The CVT half of Multi Stage is an evolution of the longitudinal hybrid transmission found in those Lexus sedans. The big difference in Multi Stage from the older transmission is the additional four-speed planetary gearbox attached at the CVT’s output. In the current GS and LS, MG2 gets a two-speed reduction, but in the Multi Stage the ICE drives MG1 and/or MG2 directly, but both MG2 and the ICE get the additional reduction of the four-speed auto. This keeps MG1 from hitting its redline, the cutoff for electric-only driving, and allows for EV driving as fast as 87 mph (up from 40 mph in the GS and LS).

Long story short, this is an evolution of the Toyota Hybrid Synergy Drive system Toyota first introduced all the way back in 1997. On steroids. And because I found the LC 500’s power to be far too inaccessible, I was very interested to see if the LC 500h and its advanced hybrid powertrain fared better.

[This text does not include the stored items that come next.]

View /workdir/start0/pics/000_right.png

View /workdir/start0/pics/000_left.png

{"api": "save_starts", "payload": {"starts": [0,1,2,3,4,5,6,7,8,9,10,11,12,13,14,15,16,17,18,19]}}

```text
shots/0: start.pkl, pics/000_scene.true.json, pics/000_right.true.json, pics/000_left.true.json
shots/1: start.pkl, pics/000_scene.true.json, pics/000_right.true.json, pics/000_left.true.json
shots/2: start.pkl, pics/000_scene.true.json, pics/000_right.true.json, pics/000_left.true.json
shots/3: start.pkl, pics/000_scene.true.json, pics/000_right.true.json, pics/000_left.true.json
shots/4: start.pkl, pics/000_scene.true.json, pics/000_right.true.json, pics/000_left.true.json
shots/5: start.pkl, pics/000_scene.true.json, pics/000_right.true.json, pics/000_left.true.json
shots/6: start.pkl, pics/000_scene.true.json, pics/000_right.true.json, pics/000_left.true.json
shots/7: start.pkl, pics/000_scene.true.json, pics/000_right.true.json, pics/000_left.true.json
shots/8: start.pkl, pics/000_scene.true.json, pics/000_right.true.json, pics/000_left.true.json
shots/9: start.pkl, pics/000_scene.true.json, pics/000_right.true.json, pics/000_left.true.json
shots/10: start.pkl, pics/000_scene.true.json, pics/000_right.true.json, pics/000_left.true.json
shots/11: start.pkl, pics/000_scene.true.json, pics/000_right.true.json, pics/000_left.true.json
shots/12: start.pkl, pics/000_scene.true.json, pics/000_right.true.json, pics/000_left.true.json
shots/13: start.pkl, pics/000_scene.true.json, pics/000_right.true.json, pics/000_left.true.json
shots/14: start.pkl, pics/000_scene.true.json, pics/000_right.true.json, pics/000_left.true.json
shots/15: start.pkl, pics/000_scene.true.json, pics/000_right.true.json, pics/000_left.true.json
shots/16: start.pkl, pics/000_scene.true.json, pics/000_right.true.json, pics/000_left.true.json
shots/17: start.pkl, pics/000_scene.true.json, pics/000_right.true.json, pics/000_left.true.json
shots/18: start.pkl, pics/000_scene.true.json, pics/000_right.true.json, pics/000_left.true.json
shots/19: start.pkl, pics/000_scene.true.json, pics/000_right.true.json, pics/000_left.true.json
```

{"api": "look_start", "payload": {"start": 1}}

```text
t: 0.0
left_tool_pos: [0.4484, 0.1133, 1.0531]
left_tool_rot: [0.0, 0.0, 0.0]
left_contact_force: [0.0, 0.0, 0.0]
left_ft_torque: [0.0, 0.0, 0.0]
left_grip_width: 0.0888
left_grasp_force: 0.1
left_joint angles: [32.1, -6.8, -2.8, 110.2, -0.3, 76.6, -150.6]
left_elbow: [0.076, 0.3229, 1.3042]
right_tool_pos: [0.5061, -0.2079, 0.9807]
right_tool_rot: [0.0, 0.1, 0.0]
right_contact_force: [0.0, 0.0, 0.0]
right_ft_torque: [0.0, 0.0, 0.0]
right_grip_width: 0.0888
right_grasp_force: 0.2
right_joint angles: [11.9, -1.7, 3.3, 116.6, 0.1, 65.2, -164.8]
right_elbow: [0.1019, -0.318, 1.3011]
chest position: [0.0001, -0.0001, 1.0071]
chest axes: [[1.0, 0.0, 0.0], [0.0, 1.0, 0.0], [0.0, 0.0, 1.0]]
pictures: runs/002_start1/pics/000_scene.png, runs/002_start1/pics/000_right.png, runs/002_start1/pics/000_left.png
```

First, the bad news: it doesn’t. Now, the good news: it’s no less responsive than the all-gas version of the car, and it’s surprisingly fast for hybrid V6.

Image Source: Zach Epstein, BGR

Think about how crazy this is: the Lexus LC 500h is a 4,435-lb luxury coupe with a 356 hp hybrid V6 that’s only three-tenths slower to 60 mph than the 471 hp all-gas version. Wait, I’m not finished… it also has a combined fuel efficiency of 30 mpg!

The 5.0-liter V8 in the LC 500 gets a combine 19 miles to the gallon, and that’s perfectly fine. But the LC 500h offers similar performance, the same insanely good handling, the same wonderfully luxurious interior, the same beautifully aggressive styling, and gas mileage that is more than 50% better. Lexus says the LCh gets 26 mpg in the city and 35 mpg on the highway, which compares to 16 mpg and 26 mpg for the V8.

I’d still like to get a little more speed out of a $100,000 coupe, but I felt the exact same way about the V8. Lexus’ LC 500h really did surprise me, though. I would have never thought that a V6 hybrid could go toe to toe with a 5.0-liter V8, but I sure believe it now. To get this kind of performance out of a V6 hybrid is beyond impressive, and it has me pricing out leases yet again.